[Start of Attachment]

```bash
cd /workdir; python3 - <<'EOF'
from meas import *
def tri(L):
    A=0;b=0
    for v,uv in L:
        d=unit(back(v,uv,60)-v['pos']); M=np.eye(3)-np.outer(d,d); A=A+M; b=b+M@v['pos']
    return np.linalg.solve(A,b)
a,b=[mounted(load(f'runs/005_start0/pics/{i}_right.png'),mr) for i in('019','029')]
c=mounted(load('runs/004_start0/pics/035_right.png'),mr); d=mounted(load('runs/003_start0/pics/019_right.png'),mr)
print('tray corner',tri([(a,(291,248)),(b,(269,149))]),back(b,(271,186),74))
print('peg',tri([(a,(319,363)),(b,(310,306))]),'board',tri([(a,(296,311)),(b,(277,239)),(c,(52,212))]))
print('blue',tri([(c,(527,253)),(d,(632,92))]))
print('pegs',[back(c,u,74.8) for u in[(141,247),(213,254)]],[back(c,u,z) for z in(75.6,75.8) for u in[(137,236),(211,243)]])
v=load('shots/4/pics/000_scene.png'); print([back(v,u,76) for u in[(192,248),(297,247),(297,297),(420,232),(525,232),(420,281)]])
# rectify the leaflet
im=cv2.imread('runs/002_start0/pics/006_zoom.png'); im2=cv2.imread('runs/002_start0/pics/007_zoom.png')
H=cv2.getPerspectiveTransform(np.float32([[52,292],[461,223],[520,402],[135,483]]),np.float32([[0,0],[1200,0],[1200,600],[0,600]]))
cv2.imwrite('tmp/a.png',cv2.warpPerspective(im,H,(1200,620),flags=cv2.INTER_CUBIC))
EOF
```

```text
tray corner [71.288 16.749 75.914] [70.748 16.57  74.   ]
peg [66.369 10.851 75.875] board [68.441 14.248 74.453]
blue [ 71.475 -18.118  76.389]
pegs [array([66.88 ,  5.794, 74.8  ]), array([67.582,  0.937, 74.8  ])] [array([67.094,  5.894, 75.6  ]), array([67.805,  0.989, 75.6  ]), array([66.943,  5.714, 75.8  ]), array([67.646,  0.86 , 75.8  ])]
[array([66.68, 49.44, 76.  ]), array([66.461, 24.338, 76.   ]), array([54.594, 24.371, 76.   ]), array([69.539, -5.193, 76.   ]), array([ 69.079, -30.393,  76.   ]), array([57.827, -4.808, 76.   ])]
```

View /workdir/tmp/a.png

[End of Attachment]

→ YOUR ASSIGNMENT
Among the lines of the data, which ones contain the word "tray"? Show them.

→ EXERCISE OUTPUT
print('tray corner',tri([(a,(291,248)),(b,(269,149))]),back(b,(271,186),74))
tray corner [71.288 16.749 75.914] [70.748 16.57  74.   ]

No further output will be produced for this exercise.